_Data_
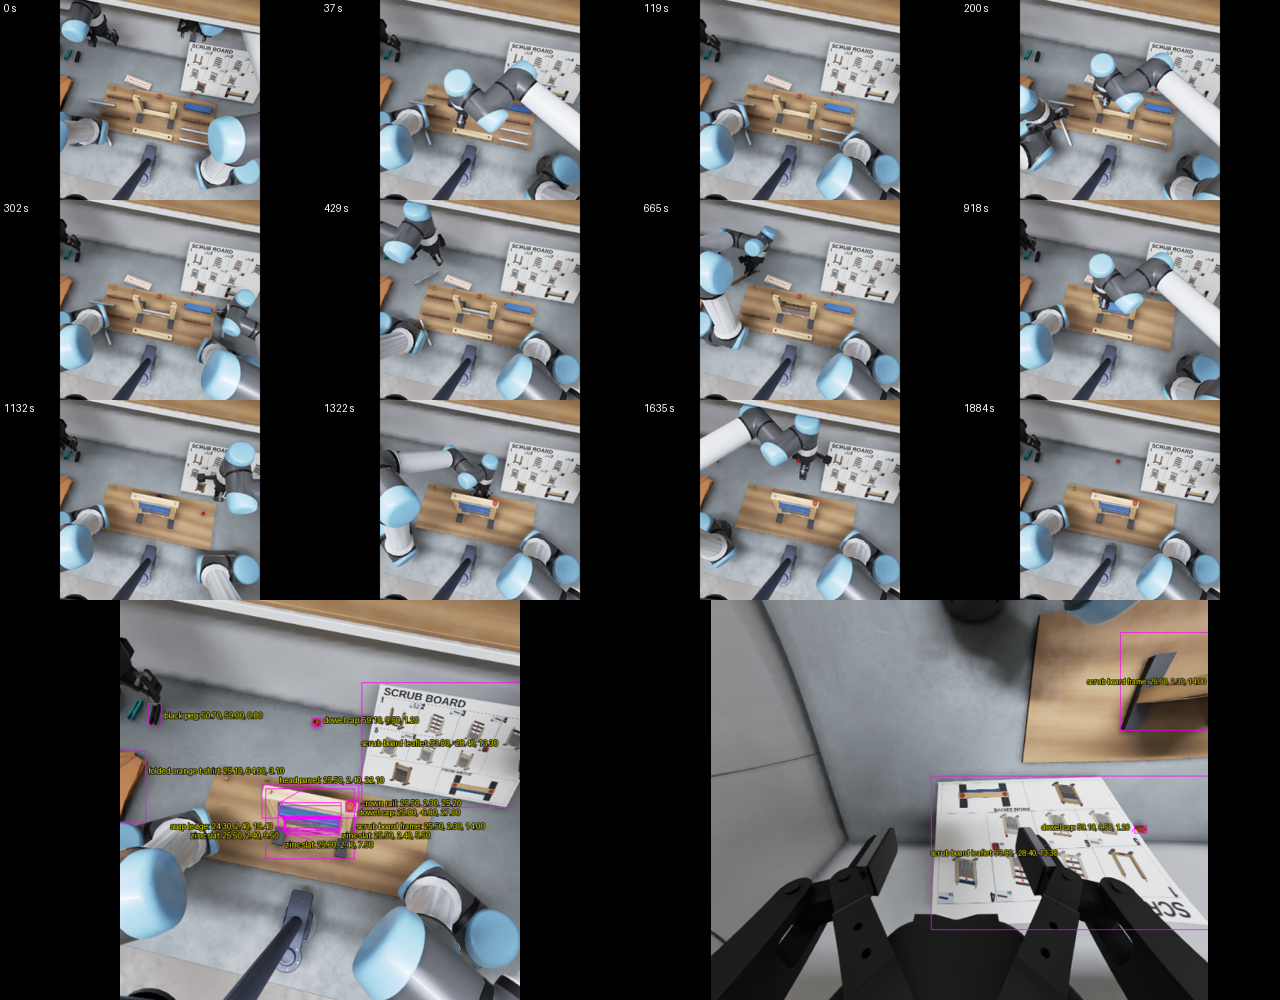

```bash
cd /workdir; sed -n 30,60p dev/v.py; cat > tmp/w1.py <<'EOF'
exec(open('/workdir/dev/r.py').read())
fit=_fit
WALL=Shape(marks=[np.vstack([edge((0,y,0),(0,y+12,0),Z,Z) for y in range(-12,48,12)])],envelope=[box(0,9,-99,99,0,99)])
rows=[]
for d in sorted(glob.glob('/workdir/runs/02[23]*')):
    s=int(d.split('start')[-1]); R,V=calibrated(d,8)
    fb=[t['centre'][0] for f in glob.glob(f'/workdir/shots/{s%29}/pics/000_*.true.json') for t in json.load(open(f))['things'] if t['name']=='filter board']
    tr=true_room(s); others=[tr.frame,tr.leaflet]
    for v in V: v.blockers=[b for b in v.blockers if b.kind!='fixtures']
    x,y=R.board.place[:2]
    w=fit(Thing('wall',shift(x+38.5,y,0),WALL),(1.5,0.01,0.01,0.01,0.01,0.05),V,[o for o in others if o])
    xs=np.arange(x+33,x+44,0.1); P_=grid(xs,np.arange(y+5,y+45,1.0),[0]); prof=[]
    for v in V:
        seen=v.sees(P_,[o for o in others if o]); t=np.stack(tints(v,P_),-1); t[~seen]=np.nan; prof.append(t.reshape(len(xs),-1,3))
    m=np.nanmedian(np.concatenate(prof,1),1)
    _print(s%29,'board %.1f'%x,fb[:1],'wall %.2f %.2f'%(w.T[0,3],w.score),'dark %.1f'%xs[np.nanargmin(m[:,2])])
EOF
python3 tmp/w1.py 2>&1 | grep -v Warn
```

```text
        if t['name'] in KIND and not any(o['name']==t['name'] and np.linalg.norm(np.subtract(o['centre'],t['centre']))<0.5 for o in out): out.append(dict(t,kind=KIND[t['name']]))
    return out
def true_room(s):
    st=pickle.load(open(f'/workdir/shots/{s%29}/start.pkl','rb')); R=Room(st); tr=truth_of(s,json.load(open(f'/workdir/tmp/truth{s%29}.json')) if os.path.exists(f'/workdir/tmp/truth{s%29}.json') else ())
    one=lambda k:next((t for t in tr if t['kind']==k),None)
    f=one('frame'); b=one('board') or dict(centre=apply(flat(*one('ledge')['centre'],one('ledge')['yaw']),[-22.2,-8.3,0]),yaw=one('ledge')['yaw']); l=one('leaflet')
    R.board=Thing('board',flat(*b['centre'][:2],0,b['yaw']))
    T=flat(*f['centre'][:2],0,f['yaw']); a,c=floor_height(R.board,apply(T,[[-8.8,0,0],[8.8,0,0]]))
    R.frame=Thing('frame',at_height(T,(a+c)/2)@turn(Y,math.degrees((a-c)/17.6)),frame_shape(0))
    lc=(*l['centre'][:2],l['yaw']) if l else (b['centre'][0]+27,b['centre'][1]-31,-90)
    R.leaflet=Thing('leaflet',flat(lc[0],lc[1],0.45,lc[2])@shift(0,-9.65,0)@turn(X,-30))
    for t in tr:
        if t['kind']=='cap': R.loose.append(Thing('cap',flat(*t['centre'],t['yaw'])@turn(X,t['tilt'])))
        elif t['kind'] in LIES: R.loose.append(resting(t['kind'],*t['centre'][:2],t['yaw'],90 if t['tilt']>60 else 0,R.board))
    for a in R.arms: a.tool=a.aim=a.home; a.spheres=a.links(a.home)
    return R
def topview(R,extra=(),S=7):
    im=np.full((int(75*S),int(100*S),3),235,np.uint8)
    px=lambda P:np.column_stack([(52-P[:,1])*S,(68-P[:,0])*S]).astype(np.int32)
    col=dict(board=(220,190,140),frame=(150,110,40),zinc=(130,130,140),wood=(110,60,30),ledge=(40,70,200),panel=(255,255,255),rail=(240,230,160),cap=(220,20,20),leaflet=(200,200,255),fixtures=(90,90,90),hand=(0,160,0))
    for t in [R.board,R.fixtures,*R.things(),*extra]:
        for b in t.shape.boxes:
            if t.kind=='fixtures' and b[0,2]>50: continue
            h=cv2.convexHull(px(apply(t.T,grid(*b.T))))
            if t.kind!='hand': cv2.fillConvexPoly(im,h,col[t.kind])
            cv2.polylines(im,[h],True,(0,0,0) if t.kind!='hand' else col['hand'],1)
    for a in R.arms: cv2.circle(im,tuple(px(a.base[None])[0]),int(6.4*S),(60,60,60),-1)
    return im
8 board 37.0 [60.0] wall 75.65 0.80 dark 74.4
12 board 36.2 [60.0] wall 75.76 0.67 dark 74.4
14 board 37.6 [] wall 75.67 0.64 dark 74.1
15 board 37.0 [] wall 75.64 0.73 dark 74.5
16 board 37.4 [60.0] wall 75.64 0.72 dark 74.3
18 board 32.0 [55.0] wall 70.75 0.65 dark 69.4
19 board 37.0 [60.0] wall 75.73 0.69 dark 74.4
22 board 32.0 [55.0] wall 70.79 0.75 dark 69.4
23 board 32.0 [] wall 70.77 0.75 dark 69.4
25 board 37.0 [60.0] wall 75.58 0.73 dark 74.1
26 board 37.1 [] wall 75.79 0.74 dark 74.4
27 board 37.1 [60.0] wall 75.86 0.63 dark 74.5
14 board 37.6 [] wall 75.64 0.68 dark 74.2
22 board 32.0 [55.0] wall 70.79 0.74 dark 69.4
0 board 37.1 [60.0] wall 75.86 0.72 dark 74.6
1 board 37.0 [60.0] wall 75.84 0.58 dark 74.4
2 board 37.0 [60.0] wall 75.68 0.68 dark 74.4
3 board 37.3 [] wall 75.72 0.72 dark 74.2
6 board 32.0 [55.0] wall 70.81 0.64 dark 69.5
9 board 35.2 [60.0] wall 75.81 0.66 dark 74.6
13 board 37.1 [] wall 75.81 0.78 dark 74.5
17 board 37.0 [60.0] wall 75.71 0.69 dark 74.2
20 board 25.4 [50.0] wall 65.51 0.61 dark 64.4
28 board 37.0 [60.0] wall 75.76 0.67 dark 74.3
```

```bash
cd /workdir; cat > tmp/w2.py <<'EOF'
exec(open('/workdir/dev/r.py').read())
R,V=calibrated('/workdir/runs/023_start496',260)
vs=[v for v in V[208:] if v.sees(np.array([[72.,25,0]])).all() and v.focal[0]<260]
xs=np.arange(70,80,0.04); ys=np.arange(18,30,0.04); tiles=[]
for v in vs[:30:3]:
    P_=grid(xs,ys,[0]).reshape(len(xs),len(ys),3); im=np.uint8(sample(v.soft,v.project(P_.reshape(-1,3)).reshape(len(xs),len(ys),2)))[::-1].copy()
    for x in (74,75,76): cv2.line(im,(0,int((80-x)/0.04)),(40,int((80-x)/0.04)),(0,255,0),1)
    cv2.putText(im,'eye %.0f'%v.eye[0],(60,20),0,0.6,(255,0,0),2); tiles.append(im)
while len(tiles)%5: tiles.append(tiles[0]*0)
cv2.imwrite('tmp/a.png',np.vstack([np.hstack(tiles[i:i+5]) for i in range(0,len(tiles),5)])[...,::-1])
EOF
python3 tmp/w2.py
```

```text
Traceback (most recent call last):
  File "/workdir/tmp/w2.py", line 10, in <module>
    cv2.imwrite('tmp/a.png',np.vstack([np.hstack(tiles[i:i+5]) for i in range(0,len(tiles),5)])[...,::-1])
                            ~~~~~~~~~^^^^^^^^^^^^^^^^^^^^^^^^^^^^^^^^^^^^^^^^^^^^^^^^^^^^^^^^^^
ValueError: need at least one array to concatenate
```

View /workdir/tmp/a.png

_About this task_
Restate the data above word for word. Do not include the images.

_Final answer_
```bash
cd /workdir; sed -n 30,60p dev/v.py; cat > tmp/w1.py <<'EOF'
exec(open('/workdir/dev/r.py').read())
fit=_fit
WALL=Shape(marks=[np.vstack([edge((0,y,0),(0,y+12,0),Z,Z) for y in range(-12,48,12)])],envelope=[box(0,9,-99,99,0,99)])
rows=[]
for d in sorted(glob.glob('/workdir/runs/02[23]*')):
    s=int(d.split('start')[-1]); R,V=calibrated(d,8)
    fb=[t['centre'][0] for f in glob.glob(f'/workdir/shots/{s%29}/pics/000_*.true.json') for t in json.load(open(f))['things'] if t['name']=='filter board']
    tr=true_room(s); others=[tr.frame,tr.leaflet]
    for v in V: v.blockers=[b for b in v.blockers if b.kind!='fixtures']
    x,y=R.board.place[:2]
    w=fit(Thing('wall',shift(x+38.5,y,0),WALL),(1.5,0.01,0.01,0.01,0.01,0.05),V,[o for o in others if o])
    xs=np.arange(x+33,x+44,0.1); P_=grid(xs,np.arange(y+5,y+45,1.0),[0]); prof=[]
    for v in V:
        seen=v.sees(P_,[o for o in others if o]); t=np.stack(tints(v,P_),-1); t[~seen]=np.nan; prof.append(t.reshape(len(xs),-1,3))
    m=np.nanmedian(np.concatenate(prof,1),1)
    _print(s%29,'board %.1f'%x,fb[:1],'wall %.2f %.2f'%(w.T[0,3],w.score),'dark %.1f'%xs[np.nanargmin(m[:,2])])
EOF
python3 tmp/w1.py 2>&1 | grep -v Warn
```

```text
        if t['name'] in KIND and not any(o['name']==t['name'] and np.linalg.norm(np.subtract(o['centre'],t['centre']))<0.5 for o in out): out.append(dict(t,kind=KIND[t['name']]))
    return out
def true_room(s):
    st=pickle.load(open(f'/workdir/shots/{s%29}/start.pkl','rb')); R=Room(st); tr=truth_of(s,json.load(open(f'/workdir/tmp/truth{s%29}.json')) if os.path.exists(f'/workdir/tmp/truth{s%29}.json') else ())
    one=lambda k:next((t for t in tr if t['kind']==k),None)
    f=one('frame'); b=one('board') or dict(centre=apply(flat(*one('ledge')['centre'],one('ledge')['yaw']),[-22.2,-8.3,0]),yaw=one('ledge')['yaw']); l=one('leaflet')
    R.board=Thing('board',flat(*b['centre'][:2],0,b['yaw']))
    T=flat(*f['centre'][:2],0,f['yaw']); a,c=floor_height(R.board,apply(T,[[-8.8,0,0],[8.8,0,0]]))
    R.frame=Thing('frame',at_height(T,(a+c)/2)@turn(Y,math.degrees((a-c)/17.6)),frame_shape(0))
    lc=(*l['centre'][:2],l['yaw']) if l else (b['centre'][0]+27,b['centre'][1]-31,-90)
    R.leaflet=Thing('leaflet',flat(lc[0],lc[1],0.45,lc[2])@shift(0,-9.65,0)@turn(X,-30))
    for t in tr:
        if t['kind']=='cap': R.loose.append(Thing('cap',flat(*t['centre'],t['yaw'])@turn(X,t['tilt'])))
        elif t['kind'] in LIES: R.loose.append(resting(t['kind'],*t['centre'][:2],t['yaw'],90 if t['tilt']>60 else 0,R.board))
    for a in R.arms: a.tool=a.aim=a.home; a.spheres=a.links(a.home)
    return R
def topview(R,extra=(),S=7):
    im=np.full((int(75*S),int(100*S),3),235,np.uint8)
    px=lambda P:np.column_stack([(52-P[:,1])*S,(68-P[:,0])*S]).astype(np.int32)
    col=dict(board=(220,190,140),frame=(150,110,40),zinc=(130,130,140),wood=(110,60,30),ledge=(40,70,200),panel=(255,255,255),rail=(240,230,160),cap=(220,20,20),leaflet=(200,200,255),fixtures=(90,90,90),hand=(0,160,0))
    for t in [R.board,R.fixtures,*R.things(),*extra]:
        for b in t.shape.boxes:
            if t.kind=='fixtures' and b[0,2]>50: continue
            h=cv2.convexHull(px(apply(t.T,grid(*b.T))))
            if t.kind!='hand': cv2.fillConvexPoly(im,h,col[t.kind])
            cv2.polylines(im,[h],True,(0,0,0) if t.kind!='hand' else col['hand'],1)
    for a in R.arms: cv2.circle(im,tuple(px(a.base[None])[0]),int(6.4*S),(60,60,60),-1)
    return im
8 board 37.0 [60.0] wall 75.65 0.80 dark 74.4
12 board 36.2 [60.0] wall 75.76 0.67 dark 74.4
14 board 37.6 [] wall 75.67 0.64 dark 74.1
15 board 37.0 [] wall 75.64 0.73 dark 74.5
16 board 37.4 [60.0] wall 75.64 0.72 dark 74.3
18 board 32.0 [55.0] wall 70.75 0.65 dark 69.4
19 board 37.0 [60.0] wall 75.73 0.69 dark 74.4
22 board 32.0 [55.0] wall 70.79 0.75 dark 69.4
23 board 32.0 [] wall 70.77 0.75 dark 69.4
25 board 37.0 [60.0] wall 75.58 0.73 dark 74.1
26 board 37.1 [] wall 75.79 0.74 dark 74.4
27 board 37.1 [60.0] wall 75.86 0.63 dark 74.5
14 board 37.6 [] wall 75.64 0.68 dark 74.2
22 board 32.0 [55.0] wall 70.79 0.74 dark 69.4
0 board 37.1 [60.0] wall 75.86 0.72 dark 74.6
1 board 37.0 [60.0] wall 75.84 0.58 dark 74.4
2 board 37.0 [60.0] wall 75.68 0.68 dark 74.4
3 board 37.3 [] wall 75.72 0.72 dark 74.2
6 board 32.0 [55.0] wall 70.81 0.64 dark 69.5
9 board 35.2 [60.0] wall 75.81 0.66 dark 74.6
13 board 37.1 [] wall 75.81 0.78 dark 74.5
17 board 37.0 [60.0] wall 75.71 0.69 dark 74.2
20 board 25.4 [50.0] wall 65.51 0.61 dark 64.4
28 board 37.0 [60.0] wall 75.76 0.67 dark 74.3
```

```bash
cd /workdir; cat > tmp/w2.py <<'EOF'
exec(open('/workdir/dev/r.py').read())
R,V=calibrated('/workdir/runs/023_start496',260)
vs=[v for v in V[208:] if v.sees(np.array([[72.,25,0]])).all() and v.focal[0]<260]
xs=np.arange(70,80,0.04); ys=np.arange(18,30,0.04); tiles=[]
for v in vs[:30:3]:
    P_=grid(xs,ys,[0]).reshape(len(xs),len(ys),3); im=np.uint8(sample(v.soft,v.project(P_.reshape(-1,3)).reshape(len(xs),len(ys),2)))[::-1].copy()
    for x in (74,75,76): cv2.line(im,(0,int((80-x)/0.04)),(40,int((80-x)/0.04)),(0,255,0),1)
    cv2.putText(im,'eye %.0f'%v.eye[0],(60,20),0,0.6,(255,0,0),2); tiles.append(im)
while len(tiles)%5: tiles.append(tiles[0]*0)
cv2.imwrite('tmp/a.png',np.vstack([np.hstack(tiles[i:i+5]) for i in range(0,len(tiles),5)])[...,::-1])
EOF
python3 tmp/w2.py
```

```text
Traceback (most recent call last):
  File "/workdir/tmp/w2.py", line 10, in <module>
    cv2.imwrite('tmp/a.png',np.vstack([np.hstack(tiles[i:i+5]) for i in range(0,len(tiles),5)])[...,::-1])
                            ~~~~~~~~~^^^^^^^^^^^^^^^^^^^^^^^^^^^^^^^^^^^^^^^^^^^^^^^^^^^^^^^^^^
ValueError: need at least one array to concatenate
```

View /workdir/tmp/a.png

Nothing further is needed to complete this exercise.